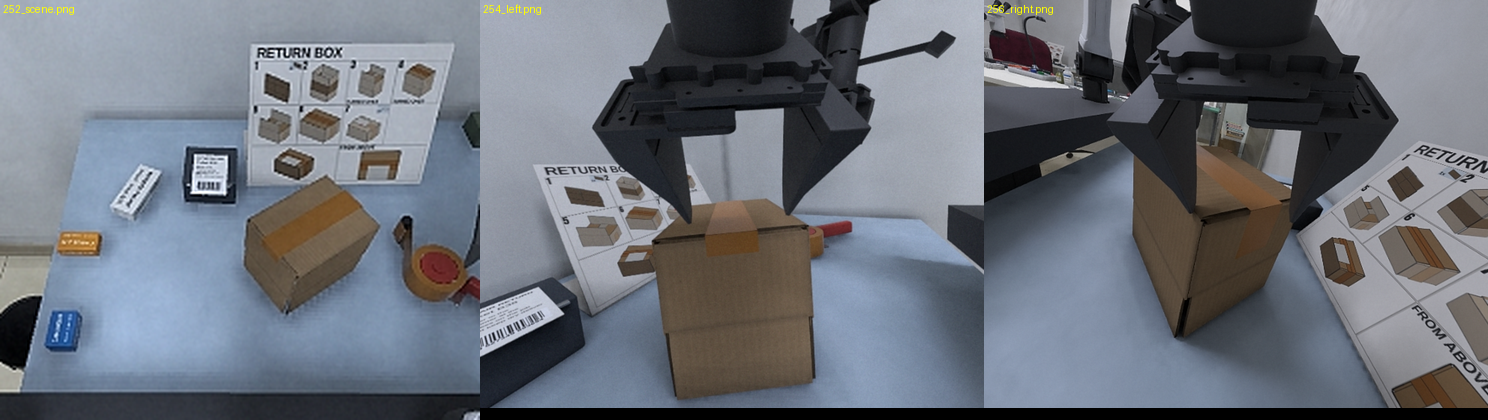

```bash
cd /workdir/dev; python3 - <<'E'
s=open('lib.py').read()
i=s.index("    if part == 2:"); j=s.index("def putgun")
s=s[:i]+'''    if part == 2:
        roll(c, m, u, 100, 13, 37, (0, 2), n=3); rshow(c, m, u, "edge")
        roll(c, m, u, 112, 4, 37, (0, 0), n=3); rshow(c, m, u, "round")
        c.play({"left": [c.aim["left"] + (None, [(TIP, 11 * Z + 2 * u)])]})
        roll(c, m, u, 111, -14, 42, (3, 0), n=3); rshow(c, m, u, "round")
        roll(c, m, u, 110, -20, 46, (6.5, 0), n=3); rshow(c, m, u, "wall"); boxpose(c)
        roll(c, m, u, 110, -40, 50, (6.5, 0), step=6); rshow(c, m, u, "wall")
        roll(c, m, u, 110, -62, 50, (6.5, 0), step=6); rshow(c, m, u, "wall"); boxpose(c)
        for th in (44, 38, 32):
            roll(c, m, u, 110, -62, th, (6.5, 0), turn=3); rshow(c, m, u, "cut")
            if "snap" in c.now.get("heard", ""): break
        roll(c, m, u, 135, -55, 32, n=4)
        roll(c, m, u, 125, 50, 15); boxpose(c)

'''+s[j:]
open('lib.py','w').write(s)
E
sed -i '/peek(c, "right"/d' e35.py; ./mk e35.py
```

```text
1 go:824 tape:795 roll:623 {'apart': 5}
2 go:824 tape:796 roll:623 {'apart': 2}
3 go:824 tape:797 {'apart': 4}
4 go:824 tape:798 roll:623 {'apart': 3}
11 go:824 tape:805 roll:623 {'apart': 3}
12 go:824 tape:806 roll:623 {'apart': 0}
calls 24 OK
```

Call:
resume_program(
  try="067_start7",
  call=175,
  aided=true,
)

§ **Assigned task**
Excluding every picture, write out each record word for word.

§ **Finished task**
```bash
cd /workdir/dev; python3 - <<'E'
s=open('lib.py').read()
i=s.index("    if part == 2:"); j=s.index("def putgun")
s=s[:i]+'''    if part == 2:
        roll(c, m, u, 100, 13, 37, (0, 2), n=3); rshow(c, m, u, "edge")
        roll(c, m, u, 112, 4, 37, (0, 0), n=3); rshow(c, m, u, "round")
        c.play({"left": [c.aim["left"] + (None, [(TIP, 11 * Z + 2 * u)])]})
        roll(c, m, u, 111, -14, 42, (3, 0), n=3); rshow(c, m, u, "round")
        roll(c, m, u, 110, -20, 46, (6.5, 0), n=3); rshow(c, m, u, "wall"); boxpose(c)
        roll(c, m, u, 110, -40, 50, (6.5, 0), step=6); rshow(c, m, u, "wall")
        roll(c, m, u, 110, -62, 50, (6.5, 0), step=6); rshow(c, m, u, "wall"); boxpose(c)
        for th in (44, 38, 32):
            roll(c, m, u, 110, -62, th, (6.5, 0), turn=3); rshow(c, m, u, "cut")
            if "snap" in c.now.get("heard", ""): break
        roll(c, m, u, 135, -55, 32, n=4)
        roll(c, m, u, 125, 50, 15); boxpose(c)

'''+s[j:]
open('lib.py','w').write(s)
E
sed -i '/peek(c, "right"/d' e35.py; ./mk e35.py
```

```text
1 go:824 tape:795 roll:623 {'apart': 5}
2 go:824 tape:796 roll:623 {'apart': 2}
3 go:824 tape:797 {'apart': 4}
4 go:824 tape:798 roll:623 {'apart': 3}
11 go:824 tape:805 roll:623 {'apart': 3}
12 go:824 tape:806 roll:623 {'apart': 0}
calls 24 OK
```

Call:
resume_program(
  try="067_start7",
  call=175,
  aided=true,
)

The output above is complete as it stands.